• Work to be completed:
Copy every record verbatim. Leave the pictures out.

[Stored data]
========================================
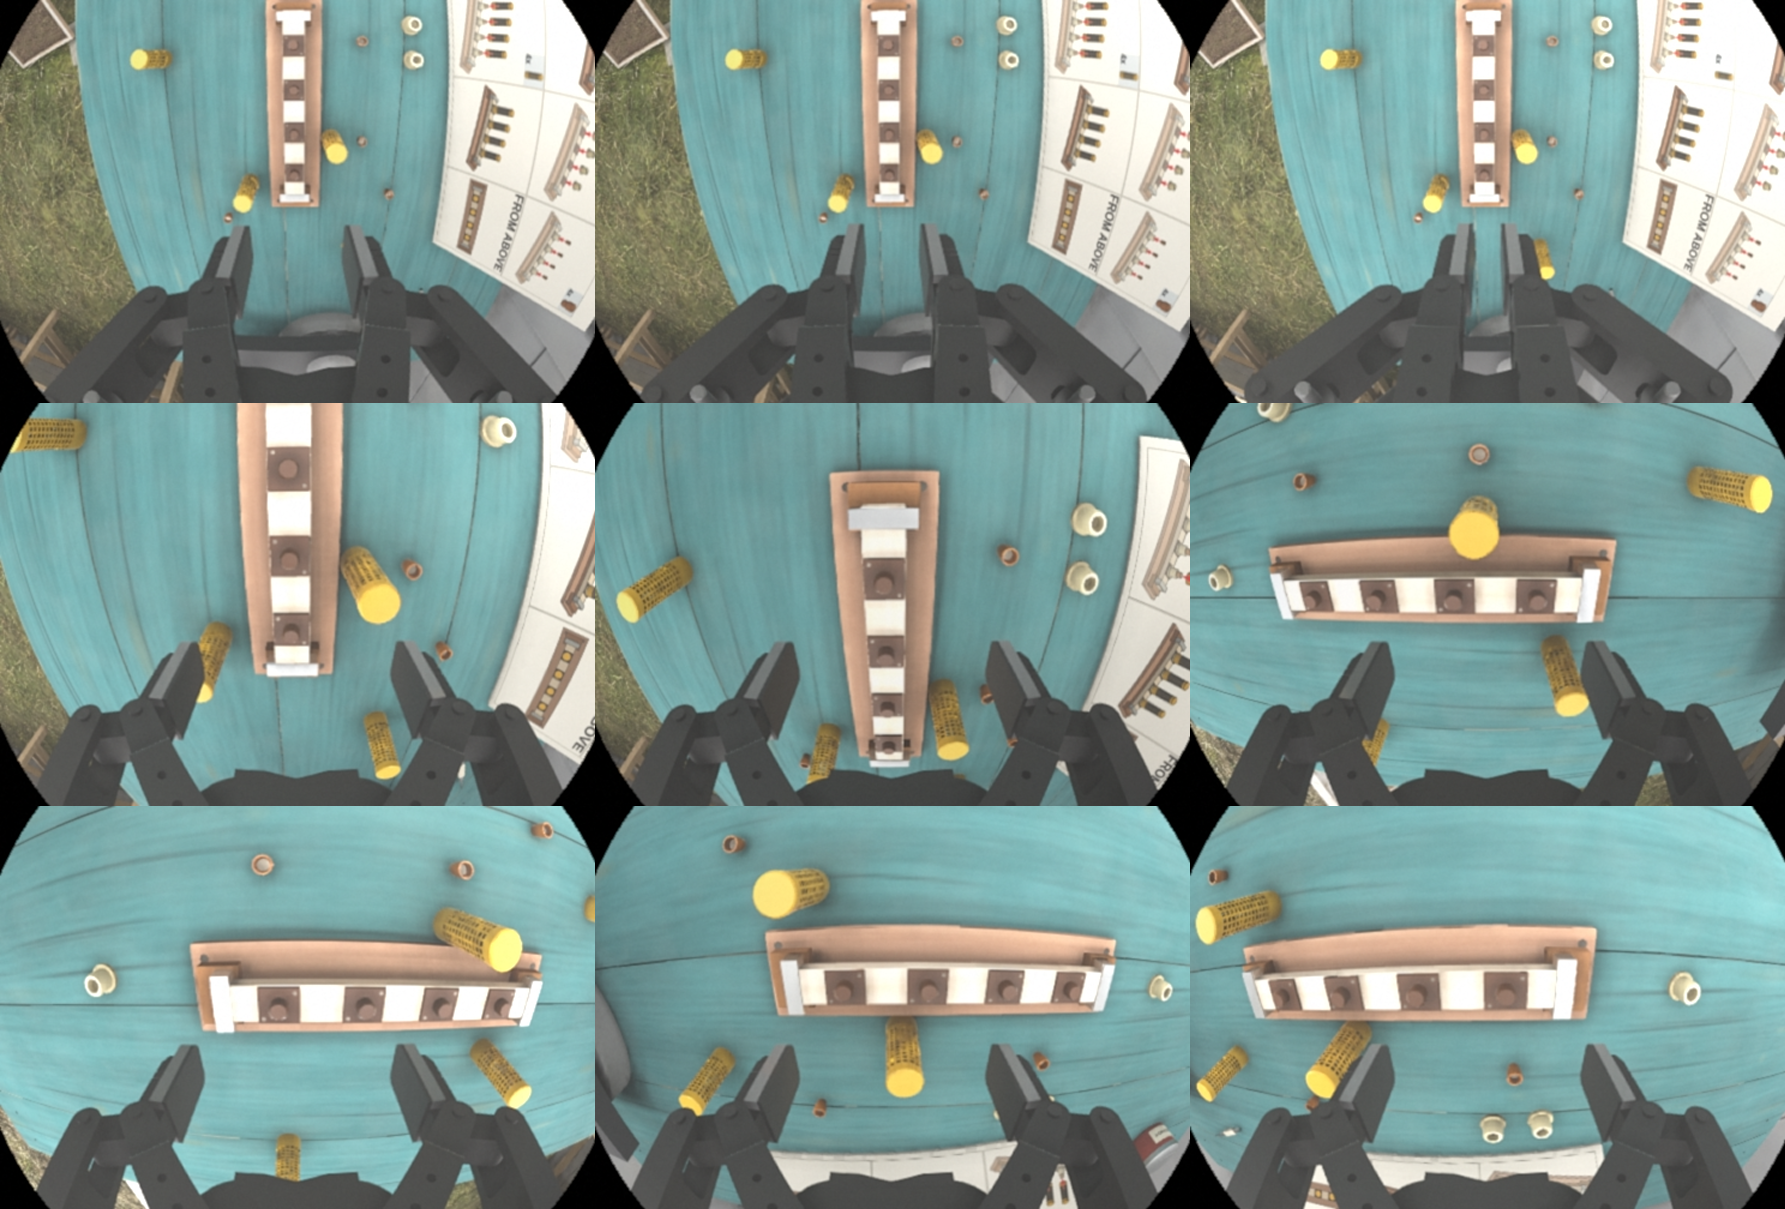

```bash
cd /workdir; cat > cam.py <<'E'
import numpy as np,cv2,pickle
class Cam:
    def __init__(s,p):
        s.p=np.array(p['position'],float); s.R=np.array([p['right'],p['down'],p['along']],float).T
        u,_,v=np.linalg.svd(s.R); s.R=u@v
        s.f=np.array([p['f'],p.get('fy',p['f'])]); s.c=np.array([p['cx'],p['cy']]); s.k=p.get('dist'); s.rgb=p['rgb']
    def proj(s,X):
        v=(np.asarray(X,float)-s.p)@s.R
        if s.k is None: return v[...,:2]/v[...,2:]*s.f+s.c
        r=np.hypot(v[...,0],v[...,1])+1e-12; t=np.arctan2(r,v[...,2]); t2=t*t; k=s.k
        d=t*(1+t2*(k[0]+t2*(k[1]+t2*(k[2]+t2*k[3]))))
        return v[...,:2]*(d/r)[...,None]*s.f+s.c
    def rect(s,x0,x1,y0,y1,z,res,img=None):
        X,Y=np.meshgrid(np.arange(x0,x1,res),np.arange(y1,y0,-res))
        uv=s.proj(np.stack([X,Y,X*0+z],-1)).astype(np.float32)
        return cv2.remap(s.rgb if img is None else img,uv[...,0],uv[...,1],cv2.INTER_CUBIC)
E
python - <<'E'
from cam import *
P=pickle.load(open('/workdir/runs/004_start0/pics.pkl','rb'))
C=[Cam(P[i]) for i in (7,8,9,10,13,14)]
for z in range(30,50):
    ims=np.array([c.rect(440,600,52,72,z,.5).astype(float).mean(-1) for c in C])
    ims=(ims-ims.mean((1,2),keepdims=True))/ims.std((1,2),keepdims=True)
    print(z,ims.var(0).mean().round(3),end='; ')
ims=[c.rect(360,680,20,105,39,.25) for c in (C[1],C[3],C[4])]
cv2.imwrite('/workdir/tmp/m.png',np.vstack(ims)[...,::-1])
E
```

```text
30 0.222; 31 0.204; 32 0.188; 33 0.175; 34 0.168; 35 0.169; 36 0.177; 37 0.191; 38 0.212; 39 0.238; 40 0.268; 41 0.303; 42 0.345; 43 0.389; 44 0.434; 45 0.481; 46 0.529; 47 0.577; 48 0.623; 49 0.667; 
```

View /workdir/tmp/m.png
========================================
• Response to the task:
```bash
cd /workdir; cat > cam.py <<'E'
import numpy as np,cv2,pickle
class Cam:
    def __init__(s,p):
        s.p=np.array(p['position'],float); s.R=np.array([p['right'],p['down'],p['along']],float).T
        u,_,v=np.linalg.svd(s.R); s.R=u@v
        s.f=np.array([p['f'],p.get('fy',p['f'])]); s.c=np.array([p['cx'],p['cy']]); s.k=p.get('dist'); s.rgb=p['rgb']
    def proj(s,X):
        v=(np.asarray(X,float)-s.p)@s.R
        if s.k is None: return v[...,:2]/v[...,2:]*s.f+s.c
        r=np.hypot(v[...,0],v[...,1])+1e-12; t=np.arctan2(r,v[...,2]); t2=t*t; k=s.k
        d=t*(1+t2*(k[0]+t2*(k[1]+t2*(k[2]+t2*k[3]))))
        return v[...,:2]*(d/r)[...,None]*s.f+s.c
    def rect(s,x0,x1,y0,y1,z,res,img=None):
        X,Y=np.meshgrid(np.arange(x0,x1,res),np.arange(y1,y0,-res))
        uv=s.proj(np.stack([X,Y,X*0+z],-1)).astype(np.float32)
        return cv2.remap(s.rgb if img is None else img,uv[...,0],uv[...,1],cv2.INTER_CUBIC)
E
python - <<'E'
from cam import *
P=pickle.load(open('/workdir/runs/004_start0/pics.pkl','rb'))
C=[Cam(P[i]) for i in (7,8,9,10,13,14)]
for z in range(30,50):
    ims=np.array([c.rect(440,600,52,72,z,.5).astype(float).mean(-1) for c in C])
    ims=(ims-ims.mean((1,2),keepdims=True))/ims.std((1,2),keepdims=True)
    print(z,ims.var(0).mean().round(3),end='; ')
ims=[c.rect(360,680,20,105,39,.25) for c in (C[1],C[3],C[4])]
cv2.imwrite('/workdir/tmp/m.png',np.vstack(ims)[...,::-1])
E
```

```text
30 0.222; 31 0.204; 32 0.188; 33 0.175; 34 0.168; 35 0.169; 36 0.177; 37 0.191; 38 0.212; 39 0.238; 40 0.268; 41 0.303; 42 0.345; 43 0.389; 44 0.434; 45 0.481; 46 0.529; 47 0.577; 48 0.623; 49 0.667; 
```

View /workdir/tmp/m.png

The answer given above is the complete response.